The Rise of Polyploids During Environmental Upheaval

Polyploidy, or whole-genome duplication (WGD), serves as both a significant evolutionary force and a potential evolutionary dead end, occurring extensively across the tree of life, particularly among angiosperms. Despite the prevalence of polyploid organisms, instances of ancient polyploidy are surprisingly rare, presenting a paradox that remains poorly understood. In this study, we constructed a comprehensive genomic dataset of 470 angiosperm species to address this issue. We developed a highly congruent evolutionary timescale and dated 132 ancient WGD events that are non-randomly distributed, revealing a clustering around pivotal periods of environmental upheaval and extinction.
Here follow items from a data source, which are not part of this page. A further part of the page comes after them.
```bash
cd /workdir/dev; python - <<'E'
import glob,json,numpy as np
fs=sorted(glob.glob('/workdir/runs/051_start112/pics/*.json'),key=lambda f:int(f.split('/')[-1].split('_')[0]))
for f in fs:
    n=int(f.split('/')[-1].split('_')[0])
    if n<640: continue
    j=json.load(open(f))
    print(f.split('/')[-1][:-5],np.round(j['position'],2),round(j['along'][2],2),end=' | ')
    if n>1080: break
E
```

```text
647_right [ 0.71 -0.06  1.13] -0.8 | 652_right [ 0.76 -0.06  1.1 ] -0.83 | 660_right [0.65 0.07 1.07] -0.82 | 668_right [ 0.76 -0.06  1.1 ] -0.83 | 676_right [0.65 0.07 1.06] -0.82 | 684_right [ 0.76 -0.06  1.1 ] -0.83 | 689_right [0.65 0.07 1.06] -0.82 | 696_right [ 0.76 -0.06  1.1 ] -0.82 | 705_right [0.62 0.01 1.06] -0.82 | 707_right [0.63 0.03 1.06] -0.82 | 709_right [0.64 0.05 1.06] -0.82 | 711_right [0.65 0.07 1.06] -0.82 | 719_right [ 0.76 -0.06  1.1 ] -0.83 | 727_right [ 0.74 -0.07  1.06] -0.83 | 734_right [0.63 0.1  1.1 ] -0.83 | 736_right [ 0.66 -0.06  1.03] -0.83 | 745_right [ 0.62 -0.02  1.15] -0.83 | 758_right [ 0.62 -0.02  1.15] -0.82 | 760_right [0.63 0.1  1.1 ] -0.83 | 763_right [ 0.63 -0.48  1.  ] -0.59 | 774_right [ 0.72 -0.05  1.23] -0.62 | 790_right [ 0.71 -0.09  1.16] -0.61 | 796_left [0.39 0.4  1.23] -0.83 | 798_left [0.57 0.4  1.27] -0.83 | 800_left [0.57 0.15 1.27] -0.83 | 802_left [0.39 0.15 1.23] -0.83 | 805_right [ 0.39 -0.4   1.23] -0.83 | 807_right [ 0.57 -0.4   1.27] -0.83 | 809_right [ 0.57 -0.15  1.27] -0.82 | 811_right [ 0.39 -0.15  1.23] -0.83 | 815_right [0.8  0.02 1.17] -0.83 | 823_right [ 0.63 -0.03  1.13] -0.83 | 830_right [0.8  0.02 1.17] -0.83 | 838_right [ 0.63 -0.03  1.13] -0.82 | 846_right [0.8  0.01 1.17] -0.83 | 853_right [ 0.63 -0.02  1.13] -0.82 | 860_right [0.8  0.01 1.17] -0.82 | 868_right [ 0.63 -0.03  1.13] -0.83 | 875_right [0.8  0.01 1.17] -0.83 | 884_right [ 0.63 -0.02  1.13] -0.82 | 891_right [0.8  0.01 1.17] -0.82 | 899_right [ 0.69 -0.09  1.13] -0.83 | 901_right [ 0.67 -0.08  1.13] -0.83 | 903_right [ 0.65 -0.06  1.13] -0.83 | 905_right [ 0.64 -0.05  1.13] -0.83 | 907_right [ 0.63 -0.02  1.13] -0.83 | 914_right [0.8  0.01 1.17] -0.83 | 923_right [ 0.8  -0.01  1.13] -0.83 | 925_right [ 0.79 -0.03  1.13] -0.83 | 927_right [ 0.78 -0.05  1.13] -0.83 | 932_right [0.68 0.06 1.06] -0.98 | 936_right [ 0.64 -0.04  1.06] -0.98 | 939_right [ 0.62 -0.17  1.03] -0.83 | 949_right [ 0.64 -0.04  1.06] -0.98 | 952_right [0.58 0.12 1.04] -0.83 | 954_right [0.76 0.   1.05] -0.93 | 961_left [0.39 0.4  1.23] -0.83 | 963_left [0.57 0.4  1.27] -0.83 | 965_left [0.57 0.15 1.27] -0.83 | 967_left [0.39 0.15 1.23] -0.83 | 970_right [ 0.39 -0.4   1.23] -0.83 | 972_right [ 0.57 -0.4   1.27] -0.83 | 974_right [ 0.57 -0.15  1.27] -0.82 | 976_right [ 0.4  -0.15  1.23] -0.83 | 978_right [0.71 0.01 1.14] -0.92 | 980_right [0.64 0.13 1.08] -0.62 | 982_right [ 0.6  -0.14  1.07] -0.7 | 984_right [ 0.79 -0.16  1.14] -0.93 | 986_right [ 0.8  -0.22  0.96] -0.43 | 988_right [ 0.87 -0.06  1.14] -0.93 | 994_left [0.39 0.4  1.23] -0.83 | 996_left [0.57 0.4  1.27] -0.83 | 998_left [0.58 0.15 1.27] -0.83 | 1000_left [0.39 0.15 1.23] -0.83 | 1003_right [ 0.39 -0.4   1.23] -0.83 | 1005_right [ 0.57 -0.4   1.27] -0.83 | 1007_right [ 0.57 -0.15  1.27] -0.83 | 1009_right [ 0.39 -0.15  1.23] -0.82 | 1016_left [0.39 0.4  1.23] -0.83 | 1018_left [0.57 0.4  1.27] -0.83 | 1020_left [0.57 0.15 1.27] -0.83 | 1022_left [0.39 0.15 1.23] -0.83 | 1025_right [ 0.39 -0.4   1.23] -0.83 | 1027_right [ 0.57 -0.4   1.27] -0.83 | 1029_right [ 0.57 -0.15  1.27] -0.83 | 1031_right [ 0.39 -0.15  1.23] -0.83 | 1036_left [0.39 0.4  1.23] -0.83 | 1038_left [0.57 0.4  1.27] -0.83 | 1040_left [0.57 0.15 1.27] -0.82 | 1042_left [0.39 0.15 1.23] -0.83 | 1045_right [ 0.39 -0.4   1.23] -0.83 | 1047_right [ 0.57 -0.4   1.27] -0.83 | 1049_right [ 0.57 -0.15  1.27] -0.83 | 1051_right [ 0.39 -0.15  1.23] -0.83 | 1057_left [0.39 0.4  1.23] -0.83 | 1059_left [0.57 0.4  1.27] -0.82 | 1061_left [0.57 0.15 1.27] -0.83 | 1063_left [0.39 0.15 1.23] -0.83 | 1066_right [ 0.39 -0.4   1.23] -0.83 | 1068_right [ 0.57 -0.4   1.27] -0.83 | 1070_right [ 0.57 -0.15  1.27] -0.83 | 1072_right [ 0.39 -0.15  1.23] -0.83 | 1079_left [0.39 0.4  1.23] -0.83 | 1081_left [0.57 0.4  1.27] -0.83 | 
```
Notably, our findings highlight a strong correlation between waves of paleopolyploidization and significant events such as the Middle Miocene Disruption, the Eocene-Oligocene transition (EOT), the Paleocene-Eocene Thermal Maximum (PETM), the Cretaceous-Paleogene (K-Pg) extinction, and different oceanic anoxic (OAE) events, several of which can be linked to extinction events impacting flowering plant genera. By integrating multiple lines of evidence, we propose that polyploid organisms have an increased chance of survival during times of great environmental turmoil, a conclusion with important implications in the context of contemporary climate change and rapid global warming.